Today I went to the store to pick up a couple of birthday cards for important people in my life. This process always takes me entirely too much time, and I get very frustrated in front of that colorful rack. My problem is not in deciding which birthday message is best; it is finding a card that I am not embarrassed to sign my name in.
The words on the cards I give are very significant to me- both what is printed and what I write. I want it to represent something special about my relationship with the person that will receive it. Language is important. Nuance is crucial.
So why is it that greeting card companies feel it is their sacred duty to write very personal, specific and long birthday messages in most cards printed for the mass market?
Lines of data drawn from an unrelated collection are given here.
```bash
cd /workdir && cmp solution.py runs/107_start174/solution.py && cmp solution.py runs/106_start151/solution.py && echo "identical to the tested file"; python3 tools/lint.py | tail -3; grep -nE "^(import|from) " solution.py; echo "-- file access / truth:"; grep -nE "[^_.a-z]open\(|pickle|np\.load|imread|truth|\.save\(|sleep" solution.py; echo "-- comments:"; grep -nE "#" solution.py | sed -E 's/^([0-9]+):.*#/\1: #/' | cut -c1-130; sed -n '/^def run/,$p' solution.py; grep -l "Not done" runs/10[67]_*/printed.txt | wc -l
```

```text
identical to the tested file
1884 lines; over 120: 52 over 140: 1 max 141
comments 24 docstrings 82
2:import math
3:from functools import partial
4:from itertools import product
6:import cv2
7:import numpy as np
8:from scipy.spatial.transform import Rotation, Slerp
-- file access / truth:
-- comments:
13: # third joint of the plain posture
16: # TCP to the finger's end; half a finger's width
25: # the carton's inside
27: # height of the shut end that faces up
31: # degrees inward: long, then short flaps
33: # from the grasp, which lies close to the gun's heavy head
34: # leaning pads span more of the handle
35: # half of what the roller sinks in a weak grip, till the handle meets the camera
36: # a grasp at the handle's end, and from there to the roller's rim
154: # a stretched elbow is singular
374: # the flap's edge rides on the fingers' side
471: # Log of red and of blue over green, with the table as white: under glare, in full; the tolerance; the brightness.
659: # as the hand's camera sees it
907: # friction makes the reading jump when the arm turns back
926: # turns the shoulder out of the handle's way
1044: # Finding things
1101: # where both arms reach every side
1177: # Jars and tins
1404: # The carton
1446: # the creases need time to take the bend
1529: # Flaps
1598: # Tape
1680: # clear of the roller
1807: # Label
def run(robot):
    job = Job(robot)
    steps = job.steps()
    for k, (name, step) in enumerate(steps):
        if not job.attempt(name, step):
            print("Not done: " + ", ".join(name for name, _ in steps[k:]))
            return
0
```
I want to say nice things to the people I love, but I want to be the one to say them. In my own handwriting. Using my own brain. Why is it so hard to find a card with just “Happy Birthday” inside? Many cards are so garrulous that there is no room left for real sentiment. And if I do find a simple card, why does it most likely have an embarrassingly ugly picture on the front? These are the things that keep me up at night.
The most ridiculous of the bunch are the cards that open with a phrase like, “I cannot begin to tell you what your friendship means to me…” and then they go on to fill the card with at least ten minutes of sappy poetry. In the first place, the phrase “I cannot begin to tell you” makes me want to gag myself on a book of clichés- especially when I see it in writing. And then to fill both panels of the inside with barely-skim-worthy verse seems to underline the insult. I will not even begin to address the shameful use of handwriting fonts.
The entire tradition of giving birthday cards sparks a legitimate debate on cultural manipulation and advertisement, but I will admit that I like to make my friends feel special by writing them a note for their birthdays. I suppose I could make birthday cards, but I’m not generally that crafty. I try to buy blank cards when I can find them, but there’s never a guarantee they’ll be on the rack (and most of them are obvious Thank You cards anyway). Until I muster more creative initiative, I suppose that I am doomed to spend a ridiculous amount of time searching that sea of paper.
And friend, if you see me wandering up and down the card aisle in an endless search for an ideal birthday greeting, please remind me that not everyone takes it quite so seriously.